Mis hijos llegaron a Madrid con Mario en diciembre de 1982 a pasar Navidades e iniciar el nuevo año 1983, festejar el encuentro con amigos y proyectar su nueva vida en esta gran ciudad. El año lectivo estaba justo en el punto medio, razón por la cual los matriculé en el colegio escandinavo de madrid en la moraleja, donde yo daba clases de arte, para que pudieran terminar su programación sueca y el cambio no fuera tan brusco.
Organicé con una pareja de profesores del colegio, ella danesa, profesora de idiomas, y su compañero, profesor de español, que vivían cerca de la plaza de Olavide, para que llevaran y trajeran a mis hijos del colegio cada día, ya que yo no permanecía allí una vez que terminaban mis clases. Estos profesores, tenían también sus dos hijas en el colegio por lo que pensé que aquéllos desplazamientos podían ser agradables. Luego comprobé que esos viajes no eran muy felices para mis hijos. Así transcurrieron los días escolares en el segundo semestre de este año lectivo tan peculiar.
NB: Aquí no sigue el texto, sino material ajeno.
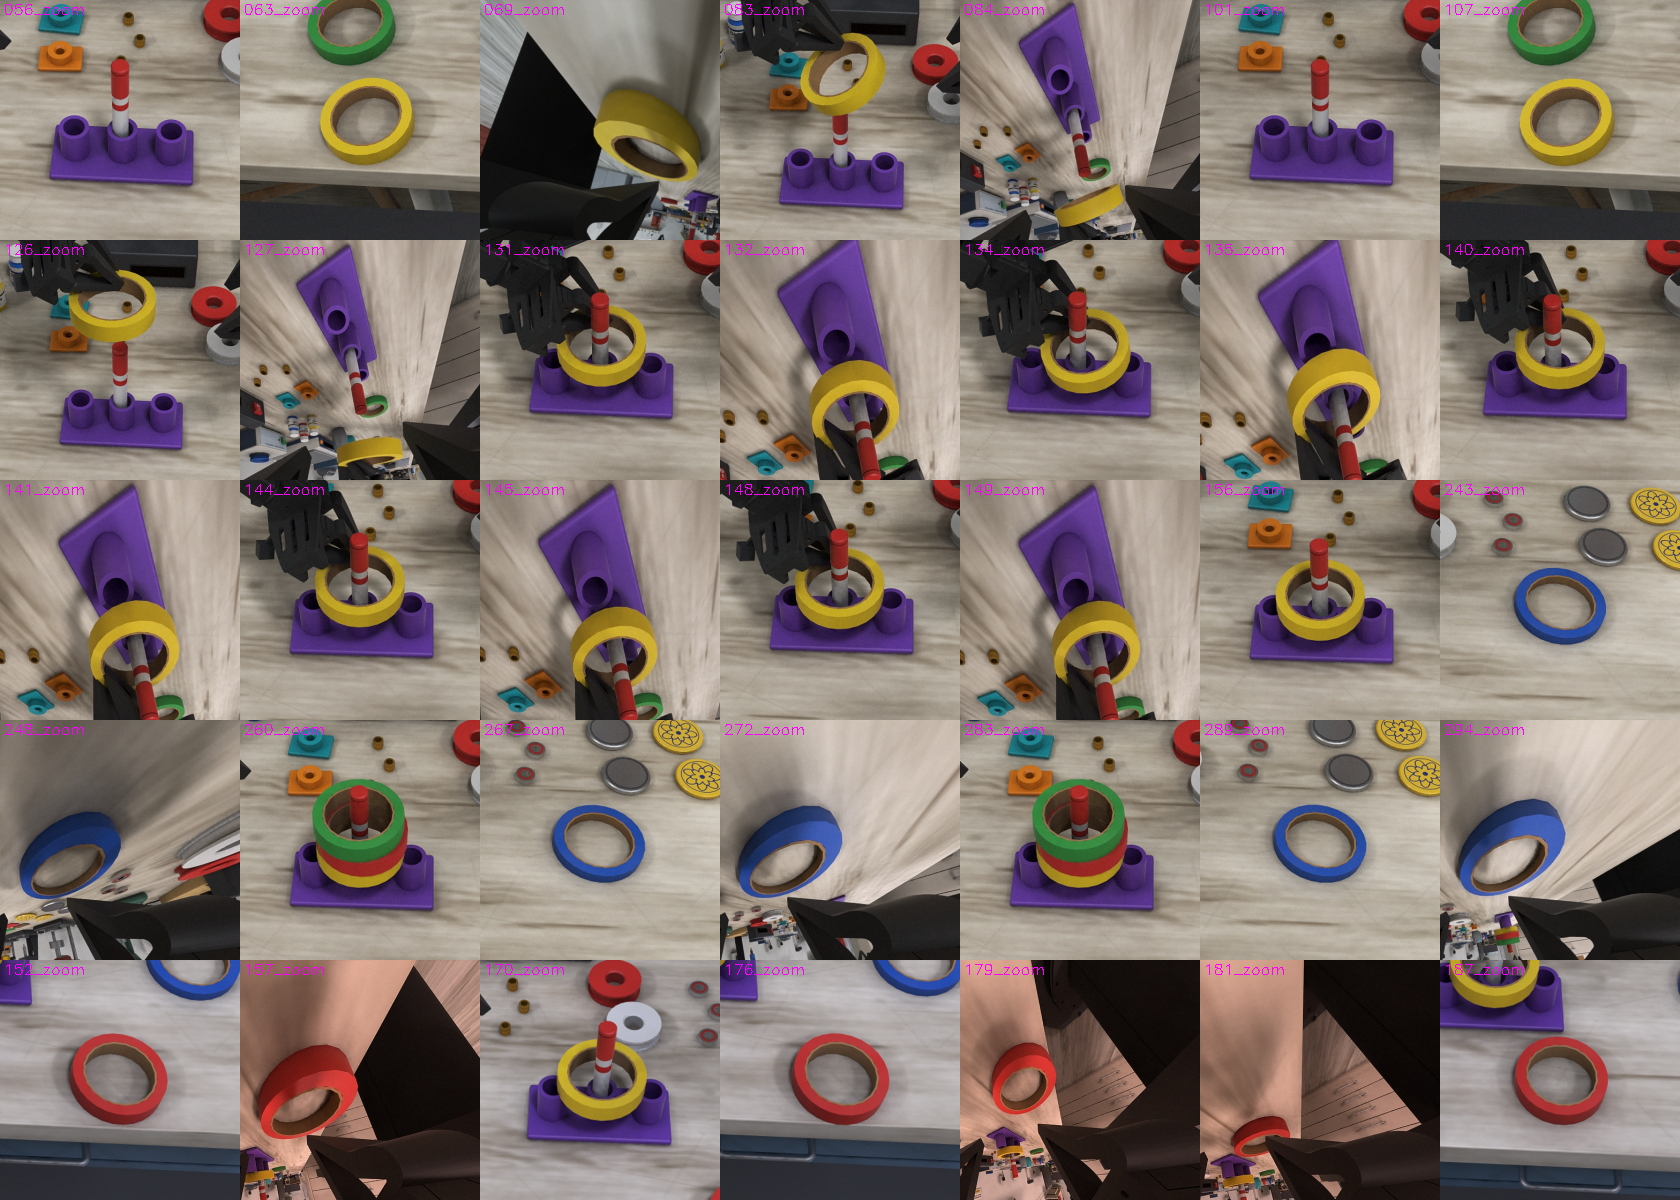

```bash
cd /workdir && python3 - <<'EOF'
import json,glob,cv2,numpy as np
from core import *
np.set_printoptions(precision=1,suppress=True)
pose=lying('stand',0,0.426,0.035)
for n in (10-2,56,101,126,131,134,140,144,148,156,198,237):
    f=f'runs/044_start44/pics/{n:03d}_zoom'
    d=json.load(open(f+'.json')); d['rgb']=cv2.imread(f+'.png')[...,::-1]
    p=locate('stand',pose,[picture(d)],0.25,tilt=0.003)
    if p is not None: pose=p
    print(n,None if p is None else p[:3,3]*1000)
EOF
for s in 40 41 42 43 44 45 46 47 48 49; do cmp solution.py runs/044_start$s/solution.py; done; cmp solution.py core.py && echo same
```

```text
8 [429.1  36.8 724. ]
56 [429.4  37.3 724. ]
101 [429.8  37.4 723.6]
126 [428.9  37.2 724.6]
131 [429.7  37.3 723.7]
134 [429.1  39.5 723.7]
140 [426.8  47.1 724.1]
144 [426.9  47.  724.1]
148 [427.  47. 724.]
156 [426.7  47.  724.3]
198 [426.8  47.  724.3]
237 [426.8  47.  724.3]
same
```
En esa época yo trabajaba en Argüelles, en un semisótano de la calle santa cruz de marcenado, donde compartíamos los distintos talleres de arte, un taller literario, cursos de expresión corporal y los talleres de arte para niños y jóvenes que impartía yo. Aquí teníamos un número significativo de alumnos, la guía del ocio publicitaba nuestros cursos, y los espacios; a pesar de de no tener mucha luz, fueron muy bien acogidos por alumnos, padres y a los profesores nos entusiasmó tan buena acogida.
Por aquí pasaron algunos de los amigos de mis hijos, como los hijos de los directores del colegio sueco, Nina y Erik, y algunos amigos con los que ya formaban una pequeña pandilla. Los sabados por la mañana, nos desplazábamos al taller temprano para disponer el mobiliario antes de que llegaran los alumnos, solíamos desayunar en la cafetería situada justo al lado. De regreso a casa realizábamos las compras para fin de semana en nuestro querido y popular mercado de Chueca, eran tiempos tan diferentes, un barrio castizo, unos bares tradicionales como el famoso Santander en la esquina de Pelayo y Augusto Figueroa.
Comprábamos el hígado para nuestro gato en la casquería que tenía una increíble variedad de víceras, orejas y patitas de cerdo, ceso, corazón, y muchas más curiosidades que yo desconocía en mi gastronomía. Además de la casquería, la disposición y exhibición en los puestos, provocaban en mi y en mis hijos, una curiosidad inusitada. Me imaginaba cenas pantagruélicas sólo de entrañas, bodegones de cerdos o pequeños cochinillos mordiendo esas guindillas y dorados en los fogones de leña, decorados con rábanos gigantes, gajos frescos de apio o perejiles de un verde intenso.
Me venía a mi mente mi compañera de universidad, mi querida Tatá que pintaba aquéllos bodegones exuberantes y la imaginaba eligiendo sus trofeos y llenando sus cestas y canastos con todo tipo de texturas, formas y sensualidades hipnóticas. La imaginaba colocando entre los paños de razo color malva o verde nilo una cabeza de cerdo que por el tamaño parecían cabezas de jabalí, con los ojos entreabiertos y aún sufrientes, acompañándolos con pimientos brillantes, tomates carnosos hojas de lechugas tan tiernas como los repollos, las coliflores blancas y los brócolis arracimados y recién cortados en un huerto lindando con el paraíso.